STACI: Oh, marketing and selling is exhausting. Putting yourself out there is exhausting. Even when I was an actress, I hated being in the spotlight. But if we want people to be able to find our books, and we do write them for people, then we must do the work. The writer can decide how to promote, or not. All the Girls in Town came out with a small traditional press with an even smaller staff. Because it took me two decades of writing novels to get a book deal, I went all in! I already knew that I needed to hire an independent publicist. I joined an online group of women authors with debuts coming out in 2022. We supported one another. I made friends. I learned how to become a good literary citizen. While I was writing personal postcards to indie bookstores, my husband was calling their buyers on the phone. I built relationships on social media and did interviews and had events. And, to keep myself grounded, I worked on rewrites for my next novel. Which, ugh, I will have to promote and market – if I get lucky enough again.

[…]

Meredith: Writing—or the dream of calling oneself an author or writer—seems, for many, to have this highly addictive, seductiveness about it. Like: I’d really be someone if I could write. Or be a writer, author, etc. But it’s not writing that imbues itself with these  characteristics, it’s the person. Why, do you think, it’s such a seductive slope?

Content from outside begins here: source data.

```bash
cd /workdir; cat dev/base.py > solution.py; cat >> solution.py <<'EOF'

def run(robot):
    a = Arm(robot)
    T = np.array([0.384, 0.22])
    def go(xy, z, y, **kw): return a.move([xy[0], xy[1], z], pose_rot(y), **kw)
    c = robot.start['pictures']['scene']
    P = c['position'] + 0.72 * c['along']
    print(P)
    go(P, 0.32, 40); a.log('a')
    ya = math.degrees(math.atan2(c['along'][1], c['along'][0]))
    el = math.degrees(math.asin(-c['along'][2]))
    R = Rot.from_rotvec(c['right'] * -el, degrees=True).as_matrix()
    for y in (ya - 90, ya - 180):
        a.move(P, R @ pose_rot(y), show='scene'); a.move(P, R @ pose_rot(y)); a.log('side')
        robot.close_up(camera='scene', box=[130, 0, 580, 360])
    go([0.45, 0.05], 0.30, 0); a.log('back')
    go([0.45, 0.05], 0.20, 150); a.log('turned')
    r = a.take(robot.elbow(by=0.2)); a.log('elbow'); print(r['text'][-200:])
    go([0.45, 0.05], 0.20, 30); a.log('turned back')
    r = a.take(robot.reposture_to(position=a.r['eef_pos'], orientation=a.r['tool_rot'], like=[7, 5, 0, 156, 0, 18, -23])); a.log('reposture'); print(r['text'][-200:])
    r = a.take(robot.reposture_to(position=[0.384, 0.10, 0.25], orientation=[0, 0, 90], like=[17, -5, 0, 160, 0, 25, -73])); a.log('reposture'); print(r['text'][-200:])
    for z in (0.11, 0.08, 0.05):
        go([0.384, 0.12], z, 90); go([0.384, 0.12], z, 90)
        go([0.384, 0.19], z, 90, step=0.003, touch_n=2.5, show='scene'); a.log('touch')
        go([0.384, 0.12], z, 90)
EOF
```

STACI: In life, it’s always the picture of something that trips us up. Who are we trying to be? Aren’t we already someone? We romanticize and reach for things because we think that “thing” will fix an inner life condition. I once believed that when I was on the NY Times Bestseller list, I would be a real writer. It would validate my choice to become a writer. Ha! The NY Times may never happen for me. So what? It wouldn’t make me feel any differently inside. Being a writer is just writing. I do look to certain female artists as mentors for direction, but I can’t be them. Comparison is the killer, the death, of everything. If I have something to say, to share, then it’s my job to get it on the page and try to give birth in the world. It’s frustrating and heartbreaking but beautiful, too. Once, after patiently listening to my writer’s laments, my good friend, the artist, Dustin Shuler said, “It’s not a bad way to spend a life, is it, Staci? Doing what you love.”